I went in and got a PayDay, a Coke, a small bag of Fritos. Jazzy nutrition to make up for no breakfast or lunch. The rain had quit, so I went back out to wait. When Irene Jones drove by, I would follow, meet her in the medical examiner’s lot. I would ask about the Broward ME, see what she knew about Odin Marlow, maybe find myself at another dead end.
I waited twenty minutes before the shit storm hit.

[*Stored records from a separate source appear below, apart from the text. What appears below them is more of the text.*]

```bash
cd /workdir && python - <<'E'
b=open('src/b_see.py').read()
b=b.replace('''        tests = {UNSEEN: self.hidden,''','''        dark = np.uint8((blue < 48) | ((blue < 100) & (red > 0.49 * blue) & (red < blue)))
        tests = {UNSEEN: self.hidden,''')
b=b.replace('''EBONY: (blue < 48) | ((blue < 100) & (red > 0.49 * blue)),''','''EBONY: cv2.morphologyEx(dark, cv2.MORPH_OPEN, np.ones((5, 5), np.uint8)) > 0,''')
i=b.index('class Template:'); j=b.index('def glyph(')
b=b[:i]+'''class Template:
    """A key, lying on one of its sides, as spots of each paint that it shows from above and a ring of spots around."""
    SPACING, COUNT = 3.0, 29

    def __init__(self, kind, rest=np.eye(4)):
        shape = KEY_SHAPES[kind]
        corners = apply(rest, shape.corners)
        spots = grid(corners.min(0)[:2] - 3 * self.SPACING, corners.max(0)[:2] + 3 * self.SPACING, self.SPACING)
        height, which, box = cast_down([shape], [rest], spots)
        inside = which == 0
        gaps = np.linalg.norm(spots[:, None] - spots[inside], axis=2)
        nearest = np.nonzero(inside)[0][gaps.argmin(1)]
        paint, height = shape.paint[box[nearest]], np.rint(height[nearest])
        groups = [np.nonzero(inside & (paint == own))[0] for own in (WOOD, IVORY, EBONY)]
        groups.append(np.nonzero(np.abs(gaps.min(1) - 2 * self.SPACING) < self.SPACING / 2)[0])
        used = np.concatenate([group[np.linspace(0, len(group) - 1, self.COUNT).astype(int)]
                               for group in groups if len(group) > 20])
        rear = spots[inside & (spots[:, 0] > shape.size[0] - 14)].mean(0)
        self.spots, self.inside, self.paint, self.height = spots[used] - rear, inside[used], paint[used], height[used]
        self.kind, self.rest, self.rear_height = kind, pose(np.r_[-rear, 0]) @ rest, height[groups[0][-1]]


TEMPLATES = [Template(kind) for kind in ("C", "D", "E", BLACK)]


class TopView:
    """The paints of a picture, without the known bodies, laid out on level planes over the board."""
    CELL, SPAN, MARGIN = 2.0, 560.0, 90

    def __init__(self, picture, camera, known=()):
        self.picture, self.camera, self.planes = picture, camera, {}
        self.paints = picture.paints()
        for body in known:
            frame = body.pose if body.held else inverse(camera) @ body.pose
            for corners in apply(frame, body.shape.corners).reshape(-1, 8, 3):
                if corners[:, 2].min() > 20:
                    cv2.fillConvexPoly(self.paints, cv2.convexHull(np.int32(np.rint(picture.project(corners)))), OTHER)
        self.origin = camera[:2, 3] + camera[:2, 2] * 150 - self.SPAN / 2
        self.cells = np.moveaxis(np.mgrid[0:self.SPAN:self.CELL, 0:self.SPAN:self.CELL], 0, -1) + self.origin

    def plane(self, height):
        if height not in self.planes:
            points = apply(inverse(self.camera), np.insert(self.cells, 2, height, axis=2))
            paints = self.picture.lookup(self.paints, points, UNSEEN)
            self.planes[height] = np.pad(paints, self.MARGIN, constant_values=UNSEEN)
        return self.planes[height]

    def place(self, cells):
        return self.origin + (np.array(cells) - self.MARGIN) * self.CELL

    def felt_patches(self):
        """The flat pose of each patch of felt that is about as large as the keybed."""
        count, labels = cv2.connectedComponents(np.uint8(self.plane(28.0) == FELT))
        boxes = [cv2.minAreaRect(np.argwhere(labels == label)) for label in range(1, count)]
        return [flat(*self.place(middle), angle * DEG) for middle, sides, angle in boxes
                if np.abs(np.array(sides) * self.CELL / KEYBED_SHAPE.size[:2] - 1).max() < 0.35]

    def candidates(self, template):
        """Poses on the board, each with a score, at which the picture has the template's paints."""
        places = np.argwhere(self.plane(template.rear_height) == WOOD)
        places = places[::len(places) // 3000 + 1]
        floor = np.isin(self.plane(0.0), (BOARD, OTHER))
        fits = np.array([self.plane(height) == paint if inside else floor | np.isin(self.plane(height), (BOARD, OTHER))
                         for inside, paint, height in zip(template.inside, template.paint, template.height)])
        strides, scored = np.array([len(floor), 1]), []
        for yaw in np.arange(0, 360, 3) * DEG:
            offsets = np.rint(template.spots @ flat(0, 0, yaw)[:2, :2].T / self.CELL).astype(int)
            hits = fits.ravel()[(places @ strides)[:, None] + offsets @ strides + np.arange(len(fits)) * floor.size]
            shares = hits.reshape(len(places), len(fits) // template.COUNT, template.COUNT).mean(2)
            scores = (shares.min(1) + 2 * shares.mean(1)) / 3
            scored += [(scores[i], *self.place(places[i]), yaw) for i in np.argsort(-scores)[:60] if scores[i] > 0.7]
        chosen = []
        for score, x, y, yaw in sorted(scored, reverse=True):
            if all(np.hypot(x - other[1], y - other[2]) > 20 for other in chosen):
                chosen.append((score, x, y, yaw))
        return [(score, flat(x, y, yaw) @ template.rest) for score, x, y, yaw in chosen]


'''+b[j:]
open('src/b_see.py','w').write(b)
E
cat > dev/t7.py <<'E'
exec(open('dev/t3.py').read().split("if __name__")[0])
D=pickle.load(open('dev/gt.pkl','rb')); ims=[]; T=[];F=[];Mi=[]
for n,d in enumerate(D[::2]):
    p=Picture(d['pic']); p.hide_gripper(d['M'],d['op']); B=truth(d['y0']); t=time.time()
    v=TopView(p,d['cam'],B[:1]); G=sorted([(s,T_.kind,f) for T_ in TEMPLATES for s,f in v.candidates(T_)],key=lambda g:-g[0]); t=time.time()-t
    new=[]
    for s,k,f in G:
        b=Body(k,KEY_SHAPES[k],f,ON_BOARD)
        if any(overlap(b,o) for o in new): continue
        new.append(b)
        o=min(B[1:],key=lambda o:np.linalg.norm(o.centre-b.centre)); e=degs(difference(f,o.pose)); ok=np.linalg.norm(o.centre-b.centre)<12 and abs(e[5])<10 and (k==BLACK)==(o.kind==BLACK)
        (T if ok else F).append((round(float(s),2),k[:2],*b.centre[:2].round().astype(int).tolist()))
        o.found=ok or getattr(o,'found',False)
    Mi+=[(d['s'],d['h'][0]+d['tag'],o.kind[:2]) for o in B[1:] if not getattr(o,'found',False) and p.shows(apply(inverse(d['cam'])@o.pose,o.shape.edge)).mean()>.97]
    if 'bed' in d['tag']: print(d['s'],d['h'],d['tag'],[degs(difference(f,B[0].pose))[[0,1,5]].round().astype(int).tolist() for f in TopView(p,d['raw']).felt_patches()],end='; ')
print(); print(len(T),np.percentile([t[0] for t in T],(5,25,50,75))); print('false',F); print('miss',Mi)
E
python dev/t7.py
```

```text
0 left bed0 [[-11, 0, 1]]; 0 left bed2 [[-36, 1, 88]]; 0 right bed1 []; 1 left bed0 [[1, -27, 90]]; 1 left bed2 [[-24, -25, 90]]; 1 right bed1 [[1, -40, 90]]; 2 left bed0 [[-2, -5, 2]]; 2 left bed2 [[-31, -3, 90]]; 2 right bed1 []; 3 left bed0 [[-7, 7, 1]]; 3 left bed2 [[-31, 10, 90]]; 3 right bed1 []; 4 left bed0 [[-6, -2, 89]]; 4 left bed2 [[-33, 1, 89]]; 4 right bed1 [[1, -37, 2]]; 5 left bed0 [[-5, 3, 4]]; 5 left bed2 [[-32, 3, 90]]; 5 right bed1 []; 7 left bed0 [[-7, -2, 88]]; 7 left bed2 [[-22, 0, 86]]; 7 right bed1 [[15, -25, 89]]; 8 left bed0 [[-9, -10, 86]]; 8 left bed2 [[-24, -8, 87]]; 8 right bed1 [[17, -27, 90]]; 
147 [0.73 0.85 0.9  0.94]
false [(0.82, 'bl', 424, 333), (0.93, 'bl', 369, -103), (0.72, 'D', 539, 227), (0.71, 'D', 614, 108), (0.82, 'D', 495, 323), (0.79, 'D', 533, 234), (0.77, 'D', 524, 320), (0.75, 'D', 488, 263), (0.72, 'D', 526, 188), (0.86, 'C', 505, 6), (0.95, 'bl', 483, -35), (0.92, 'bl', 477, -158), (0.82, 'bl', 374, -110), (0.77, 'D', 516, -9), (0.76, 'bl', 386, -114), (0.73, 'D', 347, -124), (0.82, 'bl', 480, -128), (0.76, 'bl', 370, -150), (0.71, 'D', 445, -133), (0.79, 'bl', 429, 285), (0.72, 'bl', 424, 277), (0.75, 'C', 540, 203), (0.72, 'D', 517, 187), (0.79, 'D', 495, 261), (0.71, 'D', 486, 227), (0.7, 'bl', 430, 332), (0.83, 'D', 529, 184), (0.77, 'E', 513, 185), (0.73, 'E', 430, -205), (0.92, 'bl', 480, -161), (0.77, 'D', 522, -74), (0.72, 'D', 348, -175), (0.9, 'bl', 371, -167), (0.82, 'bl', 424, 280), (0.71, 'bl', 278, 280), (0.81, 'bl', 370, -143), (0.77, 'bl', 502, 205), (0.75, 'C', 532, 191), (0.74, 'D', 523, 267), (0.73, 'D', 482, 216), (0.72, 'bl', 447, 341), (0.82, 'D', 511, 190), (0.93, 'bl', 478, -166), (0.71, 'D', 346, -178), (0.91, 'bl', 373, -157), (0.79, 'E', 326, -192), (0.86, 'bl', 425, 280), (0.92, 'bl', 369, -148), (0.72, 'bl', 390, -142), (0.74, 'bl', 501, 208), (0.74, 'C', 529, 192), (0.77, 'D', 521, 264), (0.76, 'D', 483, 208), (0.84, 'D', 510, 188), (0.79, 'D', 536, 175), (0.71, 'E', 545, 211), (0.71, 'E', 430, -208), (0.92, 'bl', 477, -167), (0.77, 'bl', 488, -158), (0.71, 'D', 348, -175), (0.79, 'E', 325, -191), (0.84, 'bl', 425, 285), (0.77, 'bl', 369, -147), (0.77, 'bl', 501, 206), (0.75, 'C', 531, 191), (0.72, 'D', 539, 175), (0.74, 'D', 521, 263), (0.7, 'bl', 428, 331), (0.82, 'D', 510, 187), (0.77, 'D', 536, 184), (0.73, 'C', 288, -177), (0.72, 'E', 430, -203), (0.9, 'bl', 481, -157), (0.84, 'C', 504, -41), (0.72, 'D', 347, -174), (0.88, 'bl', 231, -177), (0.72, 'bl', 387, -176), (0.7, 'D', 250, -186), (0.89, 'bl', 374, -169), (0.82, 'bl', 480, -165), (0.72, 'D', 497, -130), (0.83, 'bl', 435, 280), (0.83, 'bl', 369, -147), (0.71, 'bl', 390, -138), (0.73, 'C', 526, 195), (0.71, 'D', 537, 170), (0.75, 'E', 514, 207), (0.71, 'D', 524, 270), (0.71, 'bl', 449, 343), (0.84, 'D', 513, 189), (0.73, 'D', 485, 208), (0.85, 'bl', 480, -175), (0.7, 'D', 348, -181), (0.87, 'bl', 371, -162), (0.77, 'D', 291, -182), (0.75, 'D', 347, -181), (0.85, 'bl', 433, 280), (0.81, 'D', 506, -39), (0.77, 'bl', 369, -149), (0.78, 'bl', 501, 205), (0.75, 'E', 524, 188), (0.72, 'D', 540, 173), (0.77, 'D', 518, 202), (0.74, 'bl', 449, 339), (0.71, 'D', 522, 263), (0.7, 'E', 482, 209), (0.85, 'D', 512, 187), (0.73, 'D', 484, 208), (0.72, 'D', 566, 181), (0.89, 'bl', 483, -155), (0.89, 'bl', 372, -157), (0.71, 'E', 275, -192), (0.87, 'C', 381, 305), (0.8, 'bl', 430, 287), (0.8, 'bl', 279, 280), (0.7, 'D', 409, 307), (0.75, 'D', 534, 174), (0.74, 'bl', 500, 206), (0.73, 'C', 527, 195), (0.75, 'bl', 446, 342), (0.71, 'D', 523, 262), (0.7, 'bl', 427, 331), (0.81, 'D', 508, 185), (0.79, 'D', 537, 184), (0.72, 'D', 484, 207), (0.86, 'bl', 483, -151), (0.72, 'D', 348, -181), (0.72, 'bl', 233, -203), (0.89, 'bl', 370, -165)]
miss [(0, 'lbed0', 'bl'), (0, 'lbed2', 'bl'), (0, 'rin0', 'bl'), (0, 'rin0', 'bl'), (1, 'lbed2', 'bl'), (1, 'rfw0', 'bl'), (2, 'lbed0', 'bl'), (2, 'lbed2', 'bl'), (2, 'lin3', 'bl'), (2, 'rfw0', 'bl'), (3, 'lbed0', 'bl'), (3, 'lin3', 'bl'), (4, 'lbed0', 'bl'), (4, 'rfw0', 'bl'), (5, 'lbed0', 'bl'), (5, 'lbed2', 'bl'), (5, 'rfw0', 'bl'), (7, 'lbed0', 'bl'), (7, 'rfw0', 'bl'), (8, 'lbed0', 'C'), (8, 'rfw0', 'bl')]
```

A black Dodge Intrepid turned off Griffin and sped down Southwest 31st. It went about seventy-five yards, hit the brakes, then hit reverse. It backed until it reached the convenience store driveway, stopped, whipped into the lot, and drove straight for me. Its bumper stopped ten feet from my knees. I saw three men in the car.
The front passenger got out, crouched behind his door, and pointed a pistol. All I could see was a crew cut and a gun muzzle.
He bellowed, “Face down, fuckhead.”
I dropped my Coke and took his suggestion. My clothes absorbed greasy water from the blacktop. I struggled to keep my face off the ground. The man was on me fast. He put a knee to my shoulders, cuffed my right wrist, yanked it to my spine.
“The other arm nice, or you like pain?” he said.
Another man thrust an ugly weapon at my nose. The muzzle’s black eye stared me down. I moved my left arm to the restraint.